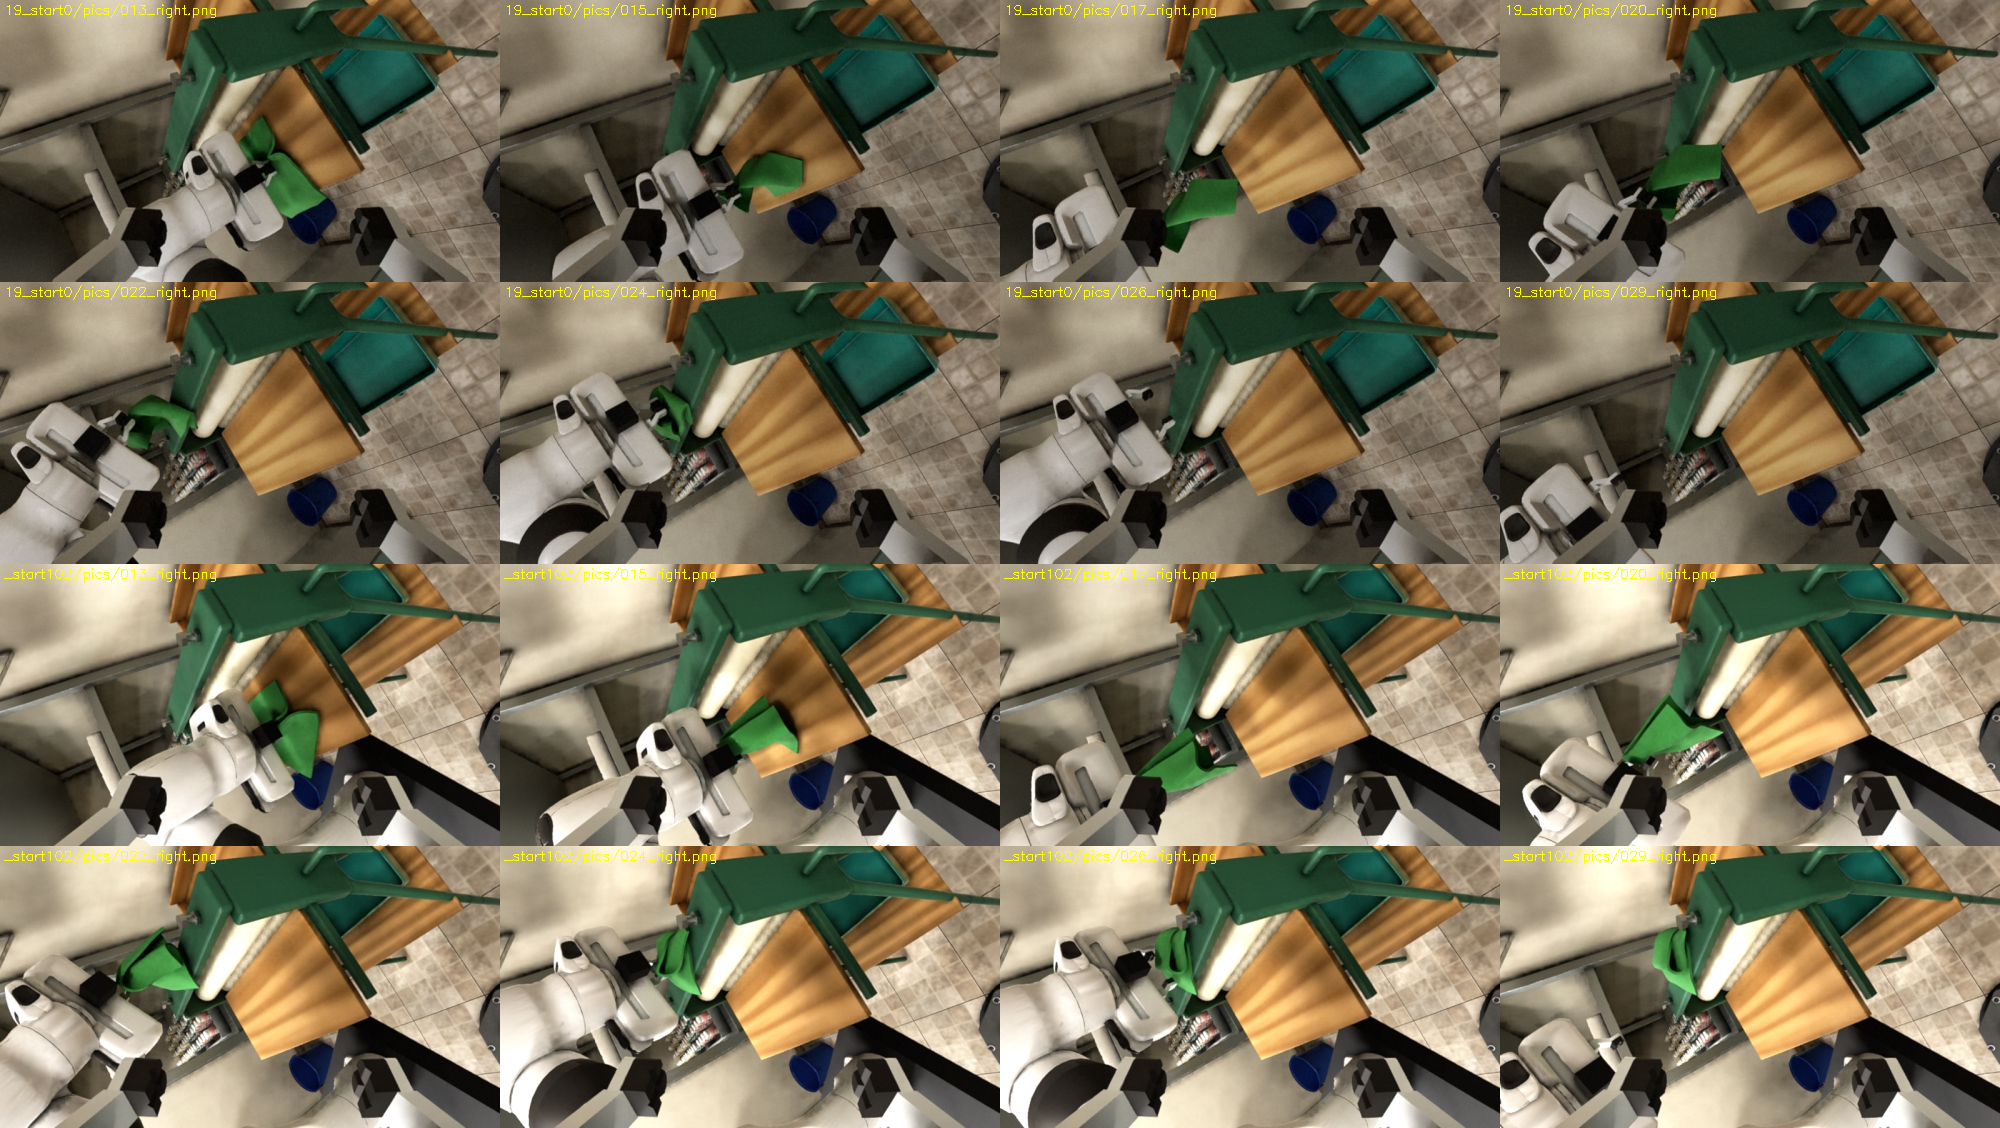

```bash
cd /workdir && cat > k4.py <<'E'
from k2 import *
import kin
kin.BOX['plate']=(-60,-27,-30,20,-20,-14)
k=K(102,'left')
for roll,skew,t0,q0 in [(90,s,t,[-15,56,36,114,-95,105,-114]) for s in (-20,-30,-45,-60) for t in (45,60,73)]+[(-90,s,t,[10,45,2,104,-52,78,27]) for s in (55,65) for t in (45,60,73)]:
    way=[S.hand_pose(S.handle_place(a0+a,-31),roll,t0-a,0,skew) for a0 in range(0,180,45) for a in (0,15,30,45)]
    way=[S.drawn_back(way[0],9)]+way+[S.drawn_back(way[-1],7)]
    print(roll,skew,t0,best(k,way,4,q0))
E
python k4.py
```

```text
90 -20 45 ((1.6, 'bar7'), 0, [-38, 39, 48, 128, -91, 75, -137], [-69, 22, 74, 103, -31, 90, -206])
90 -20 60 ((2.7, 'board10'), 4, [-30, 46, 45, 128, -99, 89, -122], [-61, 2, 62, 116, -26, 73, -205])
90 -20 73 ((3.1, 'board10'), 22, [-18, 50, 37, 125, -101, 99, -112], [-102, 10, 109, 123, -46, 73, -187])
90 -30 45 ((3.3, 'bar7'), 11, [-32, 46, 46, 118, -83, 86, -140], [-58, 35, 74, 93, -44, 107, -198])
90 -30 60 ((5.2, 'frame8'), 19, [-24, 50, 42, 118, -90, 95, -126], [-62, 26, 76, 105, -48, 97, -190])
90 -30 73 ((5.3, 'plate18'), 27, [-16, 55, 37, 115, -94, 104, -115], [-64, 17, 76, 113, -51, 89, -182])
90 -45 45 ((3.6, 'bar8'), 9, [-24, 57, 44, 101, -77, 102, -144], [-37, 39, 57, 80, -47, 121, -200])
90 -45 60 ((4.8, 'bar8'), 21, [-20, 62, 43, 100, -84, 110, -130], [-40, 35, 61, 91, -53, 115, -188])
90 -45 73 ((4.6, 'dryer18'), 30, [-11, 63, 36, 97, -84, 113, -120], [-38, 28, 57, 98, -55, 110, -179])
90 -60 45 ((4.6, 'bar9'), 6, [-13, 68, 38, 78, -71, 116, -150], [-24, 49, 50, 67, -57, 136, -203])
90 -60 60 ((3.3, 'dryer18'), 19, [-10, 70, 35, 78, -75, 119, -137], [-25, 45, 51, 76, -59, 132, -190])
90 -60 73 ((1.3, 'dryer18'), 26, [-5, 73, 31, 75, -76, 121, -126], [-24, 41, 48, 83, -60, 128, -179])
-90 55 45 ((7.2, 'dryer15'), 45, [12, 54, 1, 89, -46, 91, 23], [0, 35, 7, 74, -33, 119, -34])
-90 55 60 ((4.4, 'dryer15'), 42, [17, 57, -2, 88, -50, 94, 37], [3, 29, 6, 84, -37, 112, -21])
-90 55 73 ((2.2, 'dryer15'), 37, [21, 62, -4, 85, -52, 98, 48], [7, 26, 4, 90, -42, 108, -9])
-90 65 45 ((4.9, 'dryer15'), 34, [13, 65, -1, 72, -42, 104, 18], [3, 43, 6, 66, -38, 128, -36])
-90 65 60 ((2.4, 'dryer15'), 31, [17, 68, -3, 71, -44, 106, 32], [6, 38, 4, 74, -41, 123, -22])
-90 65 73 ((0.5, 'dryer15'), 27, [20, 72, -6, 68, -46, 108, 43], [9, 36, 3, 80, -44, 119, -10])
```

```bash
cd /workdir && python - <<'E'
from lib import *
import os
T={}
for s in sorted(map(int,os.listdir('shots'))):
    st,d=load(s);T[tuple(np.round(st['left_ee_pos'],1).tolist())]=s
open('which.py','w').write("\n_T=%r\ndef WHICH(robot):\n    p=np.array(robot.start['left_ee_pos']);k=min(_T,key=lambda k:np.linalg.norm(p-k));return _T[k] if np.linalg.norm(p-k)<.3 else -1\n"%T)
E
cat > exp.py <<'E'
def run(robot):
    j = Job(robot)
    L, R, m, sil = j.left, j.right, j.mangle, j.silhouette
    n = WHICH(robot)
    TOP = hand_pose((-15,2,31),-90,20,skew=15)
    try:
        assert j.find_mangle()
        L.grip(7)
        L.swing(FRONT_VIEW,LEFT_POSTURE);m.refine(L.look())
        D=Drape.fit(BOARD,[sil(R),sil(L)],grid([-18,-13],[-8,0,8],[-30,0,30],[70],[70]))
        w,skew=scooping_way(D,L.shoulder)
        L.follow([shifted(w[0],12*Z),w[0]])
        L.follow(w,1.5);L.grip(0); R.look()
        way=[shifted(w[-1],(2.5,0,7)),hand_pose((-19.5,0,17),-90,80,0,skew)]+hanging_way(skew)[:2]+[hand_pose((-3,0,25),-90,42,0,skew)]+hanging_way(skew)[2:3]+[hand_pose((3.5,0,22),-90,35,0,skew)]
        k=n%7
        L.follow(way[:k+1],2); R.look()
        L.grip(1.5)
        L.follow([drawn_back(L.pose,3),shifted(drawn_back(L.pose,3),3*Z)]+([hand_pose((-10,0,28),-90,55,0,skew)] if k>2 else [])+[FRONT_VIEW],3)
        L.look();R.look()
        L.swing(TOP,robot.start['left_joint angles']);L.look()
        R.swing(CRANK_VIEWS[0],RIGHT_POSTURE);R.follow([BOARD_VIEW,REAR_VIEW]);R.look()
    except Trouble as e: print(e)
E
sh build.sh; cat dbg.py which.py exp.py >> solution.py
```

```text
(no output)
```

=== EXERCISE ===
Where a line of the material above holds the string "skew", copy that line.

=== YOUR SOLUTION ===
for roll,skew,t0,q0 in [(90,s,t,[-15,56,36,114,-95,105,-114]) for s in (-20,-30,-45,-60) for t in (45,60,73)]+[(-90,s,t,[10,45,2,104,-52,78,27]) for s in (55,65) for t in (45,60,73)]:
    way=[S.hand_pose(S.handle_place(a0+a,-31),roll,t0-a,0,skew) for a0 in range(0,180,45) for a in (0,15,30,45)]
    print(roll,skew,t0,best(k,way,4,q0))
    TOP = hand_pose((-15,2,31),-90,20,skew=15)
        w,skew=scooping_way(D,L.shoulder)
        way=[shifted(w[-1],(2.5,0,7)),hand_pose((-19.5,0,17),-90,80,0,skew)]+hanging_way(skew)[:2]+[hand_pose((-3,0,25),-90,42,0,skew)]+hanging_way(skew)[2:3]+[hand_pose((3.5,0,22),-90,35,0,skew)]
        L.follow([drawn_back(L.pose,3),shifted(drawn_back(L.pose,3),3*Z)]+([hand_pose((-10,0,28),-90,55,0,skew)] if k>2 else [])+[FRONT_VIEW],3)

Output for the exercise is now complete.